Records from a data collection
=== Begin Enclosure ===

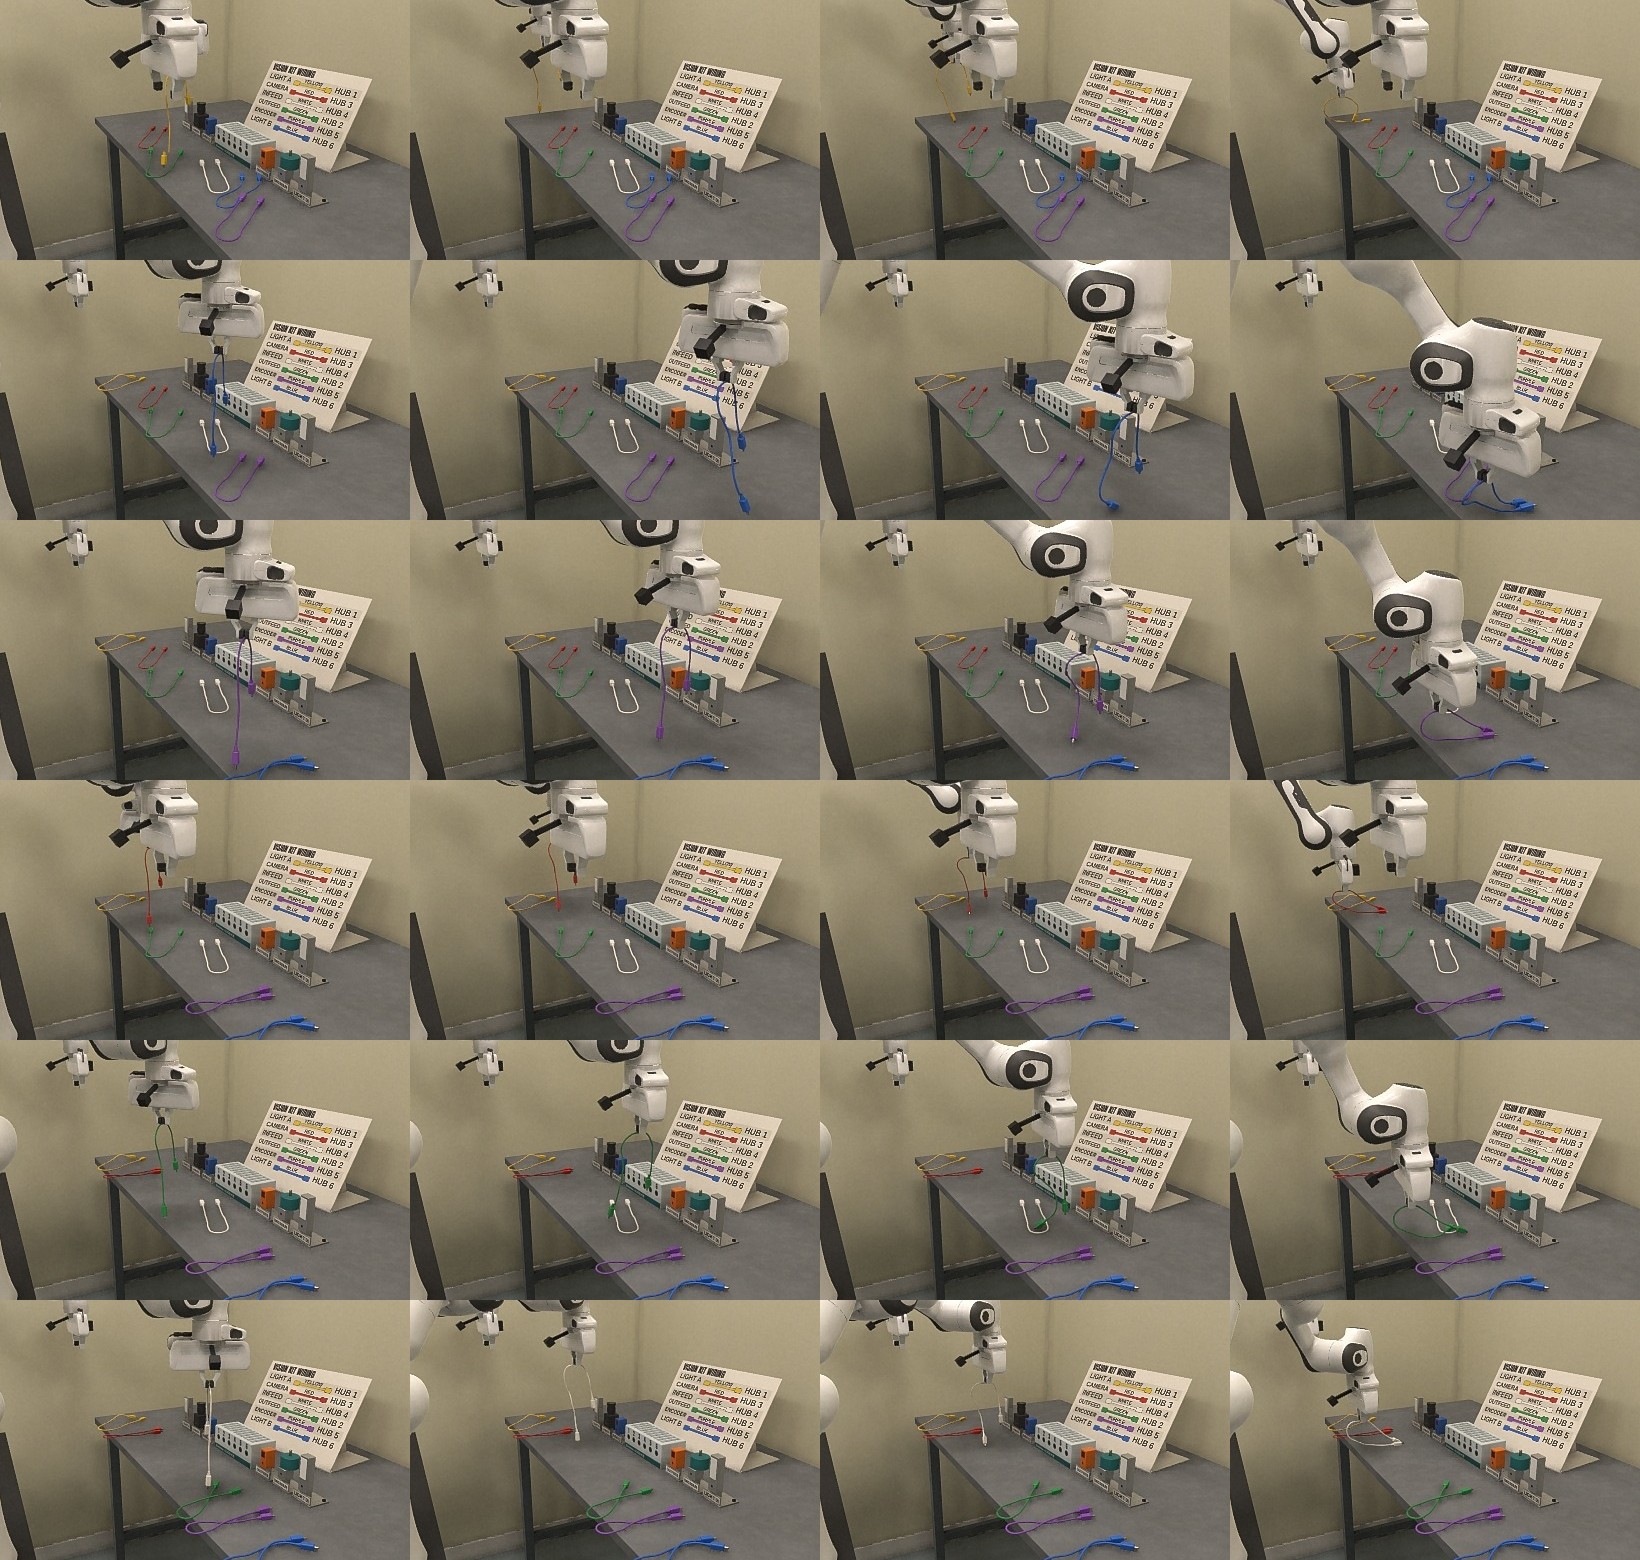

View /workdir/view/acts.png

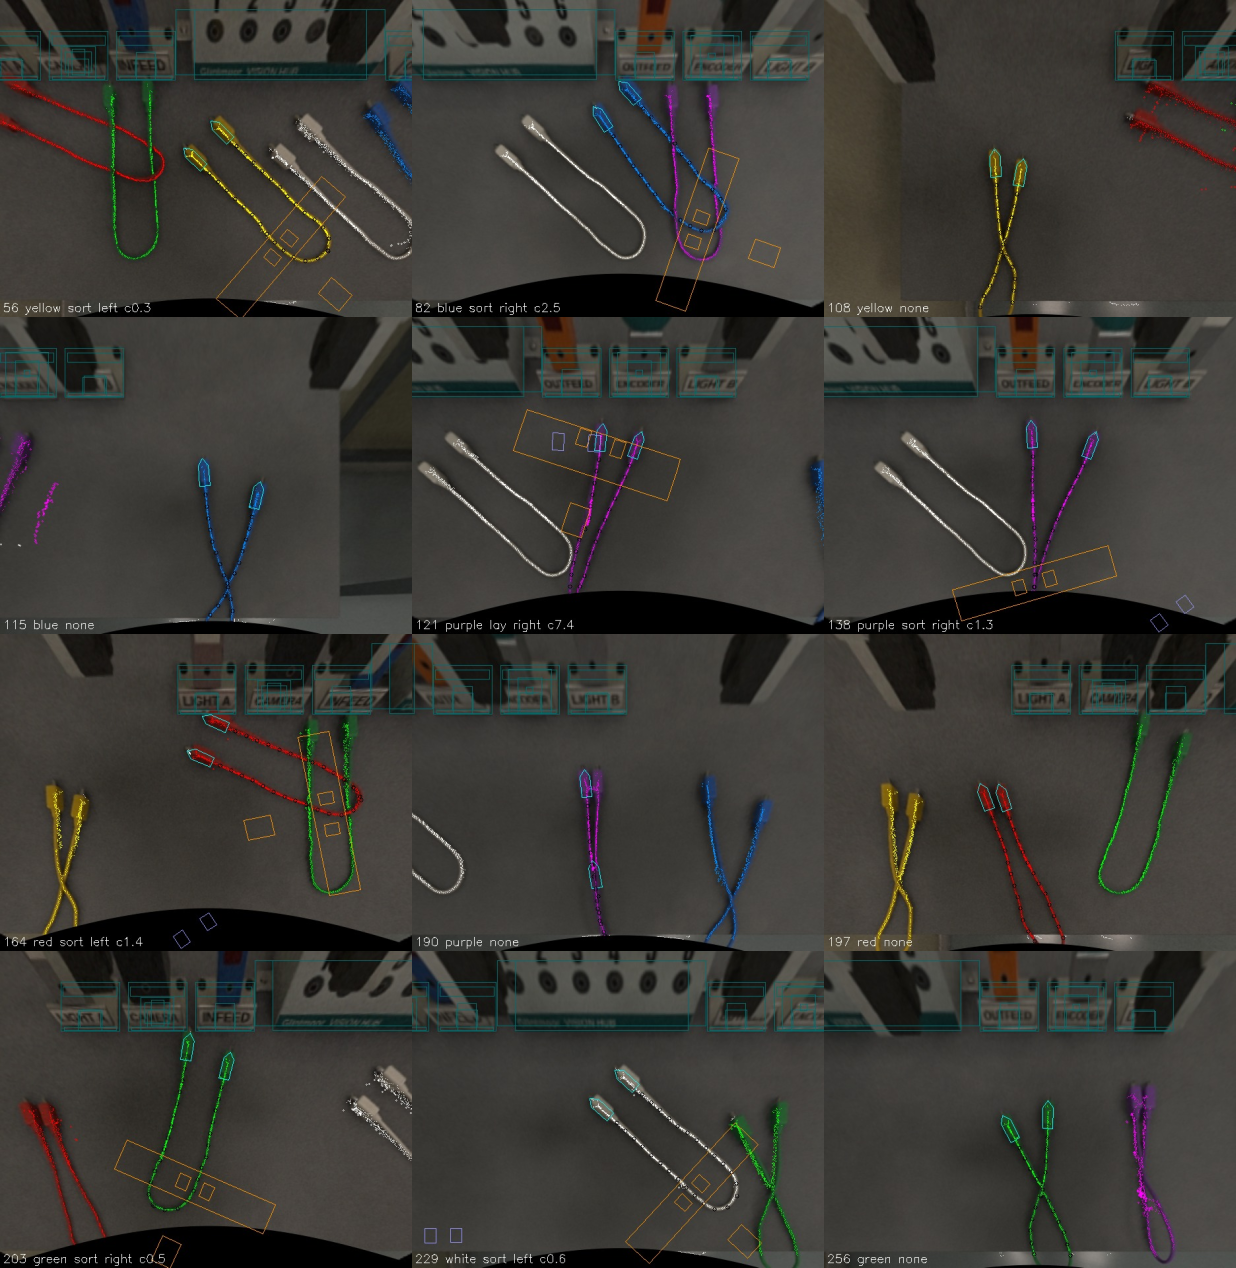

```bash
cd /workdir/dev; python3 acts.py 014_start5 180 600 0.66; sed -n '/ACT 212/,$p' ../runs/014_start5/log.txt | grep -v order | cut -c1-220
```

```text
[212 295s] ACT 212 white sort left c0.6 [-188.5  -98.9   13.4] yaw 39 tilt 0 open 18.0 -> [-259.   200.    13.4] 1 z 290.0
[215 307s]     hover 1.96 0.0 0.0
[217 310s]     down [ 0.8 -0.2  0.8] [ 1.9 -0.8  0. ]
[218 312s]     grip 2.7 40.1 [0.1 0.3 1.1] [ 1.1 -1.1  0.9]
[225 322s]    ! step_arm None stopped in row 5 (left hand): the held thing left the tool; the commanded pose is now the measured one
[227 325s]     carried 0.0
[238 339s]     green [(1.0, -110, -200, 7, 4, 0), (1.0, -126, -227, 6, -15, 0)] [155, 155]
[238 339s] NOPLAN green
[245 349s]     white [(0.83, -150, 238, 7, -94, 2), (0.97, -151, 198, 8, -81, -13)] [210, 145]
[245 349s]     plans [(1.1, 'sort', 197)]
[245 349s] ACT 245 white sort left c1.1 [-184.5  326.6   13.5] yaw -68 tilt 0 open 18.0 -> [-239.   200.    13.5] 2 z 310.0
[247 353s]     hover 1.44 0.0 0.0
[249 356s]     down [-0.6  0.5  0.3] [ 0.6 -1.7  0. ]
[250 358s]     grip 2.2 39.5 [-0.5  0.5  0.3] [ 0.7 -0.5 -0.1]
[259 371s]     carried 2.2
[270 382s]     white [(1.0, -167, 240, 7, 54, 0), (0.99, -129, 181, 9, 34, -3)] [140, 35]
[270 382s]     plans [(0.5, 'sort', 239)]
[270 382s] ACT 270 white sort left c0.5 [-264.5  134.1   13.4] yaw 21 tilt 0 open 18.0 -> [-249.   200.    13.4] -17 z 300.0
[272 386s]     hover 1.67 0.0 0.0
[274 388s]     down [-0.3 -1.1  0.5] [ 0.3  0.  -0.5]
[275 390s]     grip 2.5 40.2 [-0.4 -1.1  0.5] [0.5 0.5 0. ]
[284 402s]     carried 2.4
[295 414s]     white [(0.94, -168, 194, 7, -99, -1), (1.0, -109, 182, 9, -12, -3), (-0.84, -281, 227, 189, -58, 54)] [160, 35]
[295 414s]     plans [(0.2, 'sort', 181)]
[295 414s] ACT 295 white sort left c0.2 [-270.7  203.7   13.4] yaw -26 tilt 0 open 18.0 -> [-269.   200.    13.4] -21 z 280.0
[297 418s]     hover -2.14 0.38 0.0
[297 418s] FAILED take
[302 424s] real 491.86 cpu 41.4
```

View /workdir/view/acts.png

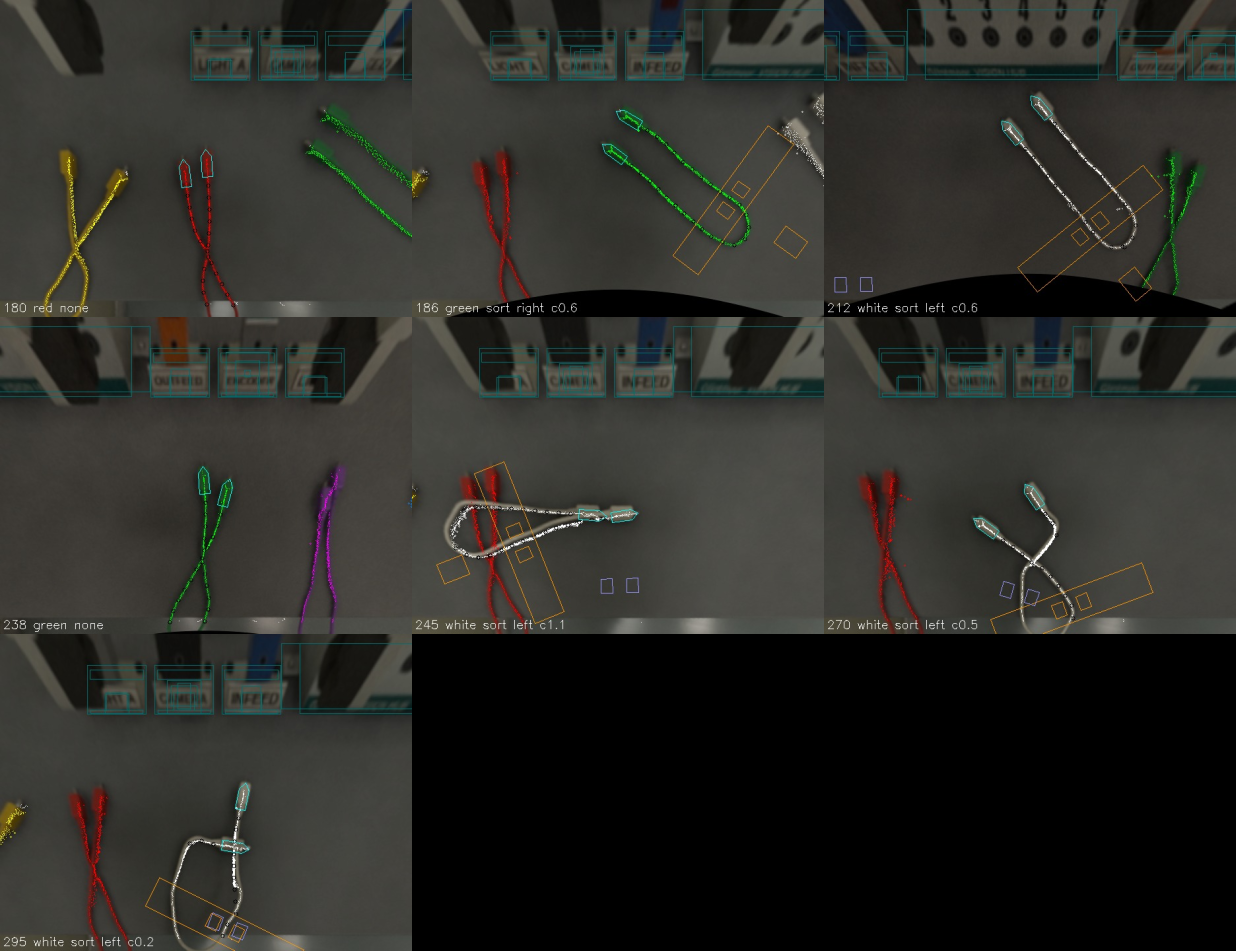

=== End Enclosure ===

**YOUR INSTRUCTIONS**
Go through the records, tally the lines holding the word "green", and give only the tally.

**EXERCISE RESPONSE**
2